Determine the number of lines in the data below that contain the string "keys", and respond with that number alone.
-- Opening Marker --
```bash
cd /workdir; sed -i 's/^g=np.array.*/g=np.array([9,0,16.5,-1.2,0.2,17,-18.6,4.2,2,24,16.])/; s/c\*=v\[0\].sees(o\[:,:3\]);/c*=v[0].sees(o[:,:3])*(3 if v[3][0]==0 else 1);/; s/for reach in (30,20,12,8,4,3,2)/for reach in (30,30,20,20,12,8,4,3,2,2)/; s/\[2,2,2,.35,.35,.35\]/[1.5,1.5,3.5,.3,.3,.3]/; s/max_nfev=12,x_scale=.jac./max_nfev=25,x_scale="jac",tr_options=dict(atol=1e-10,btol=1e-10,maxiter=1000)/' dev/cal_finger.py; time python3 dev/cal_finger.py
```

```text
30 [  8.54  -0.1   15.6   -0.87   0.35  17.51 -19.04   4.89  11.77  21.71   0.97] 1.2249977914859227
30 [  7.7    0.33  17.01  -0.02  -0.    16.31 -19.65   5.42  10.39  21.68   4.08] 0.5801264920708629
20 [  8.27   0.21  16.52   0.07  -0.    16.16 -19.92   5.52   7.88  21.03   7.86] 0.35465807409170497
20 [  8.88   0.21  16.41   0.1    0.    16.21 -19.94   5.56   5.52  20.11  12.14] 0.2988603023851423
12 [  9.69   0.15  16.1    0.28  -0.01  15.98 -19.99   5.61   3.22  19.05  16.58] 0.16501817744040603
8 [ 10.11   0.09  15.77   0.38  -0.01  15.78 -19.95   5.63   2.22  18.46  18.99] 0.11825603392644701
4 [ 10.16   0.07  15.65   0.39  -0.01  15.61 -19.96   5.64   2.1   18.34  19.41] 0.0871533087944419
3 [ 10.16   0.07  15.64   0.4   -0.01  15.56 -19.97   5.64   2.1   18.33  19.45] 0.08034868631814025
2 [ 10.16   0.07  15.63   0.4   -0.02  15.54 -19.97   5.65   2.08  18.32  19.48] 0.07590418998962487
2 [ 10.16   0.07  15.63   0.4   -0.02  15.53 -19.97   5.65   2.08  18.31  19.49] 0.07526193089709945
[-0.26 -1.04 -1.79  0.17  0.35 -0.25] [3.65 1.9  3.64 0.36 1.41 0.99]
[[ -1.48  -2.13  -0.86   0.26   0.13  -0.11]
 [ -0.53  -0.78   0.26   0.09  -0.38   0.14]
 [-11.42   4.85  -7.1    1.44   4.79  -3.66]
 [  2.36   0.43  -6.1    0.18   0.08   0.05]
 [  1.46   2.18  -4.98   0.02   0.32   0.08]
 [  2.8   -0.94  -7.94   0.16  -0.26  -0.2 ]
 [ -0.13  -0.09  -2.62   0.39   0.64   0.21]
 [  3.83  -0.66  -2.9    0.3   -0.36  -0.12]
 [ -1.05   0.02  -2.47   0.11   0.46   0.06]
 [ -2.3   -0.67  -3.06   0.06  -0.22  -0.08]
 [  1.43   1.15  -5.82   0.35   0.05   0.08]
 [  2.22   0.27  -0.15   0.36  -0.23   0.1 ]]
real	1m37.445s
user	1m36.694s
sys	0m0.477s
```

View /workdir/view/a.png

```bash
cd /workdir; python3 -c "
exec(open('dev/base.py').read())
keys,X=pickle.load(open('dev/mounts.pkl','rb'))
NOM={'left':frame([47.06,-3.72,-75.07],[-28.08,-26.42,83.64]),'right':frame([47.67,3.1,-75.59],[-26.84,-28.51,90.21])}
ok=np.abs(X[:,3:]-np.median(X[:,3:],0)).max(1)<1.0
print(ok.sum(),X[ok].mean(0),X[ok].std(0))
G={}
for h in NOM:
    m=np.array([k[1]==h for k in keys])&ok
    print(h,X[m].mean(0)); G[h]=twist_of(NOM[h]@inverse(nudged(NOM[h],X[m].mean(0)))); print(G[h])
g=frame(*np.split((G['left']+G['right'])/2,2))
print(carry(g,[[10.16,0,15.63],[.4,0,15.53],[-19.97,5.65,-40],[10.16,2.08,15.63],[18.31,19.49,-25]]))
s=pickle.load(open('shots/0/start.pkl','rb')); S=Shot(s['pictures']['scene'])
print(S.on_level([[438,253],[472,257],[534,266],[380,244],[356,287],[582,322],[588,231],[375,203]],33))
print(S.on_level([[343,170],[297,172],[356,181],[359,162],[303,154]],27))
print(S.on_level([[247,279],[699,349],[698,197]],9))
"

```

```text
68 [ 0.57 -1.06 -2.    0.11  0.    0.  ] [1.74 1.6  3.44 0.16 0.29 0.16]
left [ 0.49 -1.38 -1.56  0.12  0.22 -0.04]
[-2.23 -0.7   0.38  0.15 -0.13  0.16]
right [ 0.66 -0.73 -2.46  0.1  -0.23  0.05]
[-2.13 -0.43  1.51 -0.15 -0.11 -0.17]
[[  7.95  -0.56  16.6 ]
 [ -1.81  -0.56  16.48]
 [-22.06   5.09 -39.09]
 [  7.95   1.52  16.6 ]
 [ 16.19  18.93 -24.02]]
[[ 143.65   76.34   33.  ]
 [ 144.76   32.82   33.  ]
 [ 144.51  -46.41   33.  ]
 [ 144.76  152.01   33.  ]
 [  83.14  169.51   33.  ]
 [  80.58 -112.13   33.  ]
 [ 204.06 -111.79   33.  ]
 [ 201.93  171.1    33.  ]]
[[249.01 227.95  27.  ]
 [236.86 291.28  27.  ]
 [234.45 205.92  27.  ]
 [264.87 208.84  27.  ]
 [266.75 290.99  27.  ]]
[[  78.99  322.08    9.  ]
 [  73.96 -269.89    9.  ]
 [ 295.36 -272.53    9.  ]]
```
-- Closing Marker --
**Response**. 2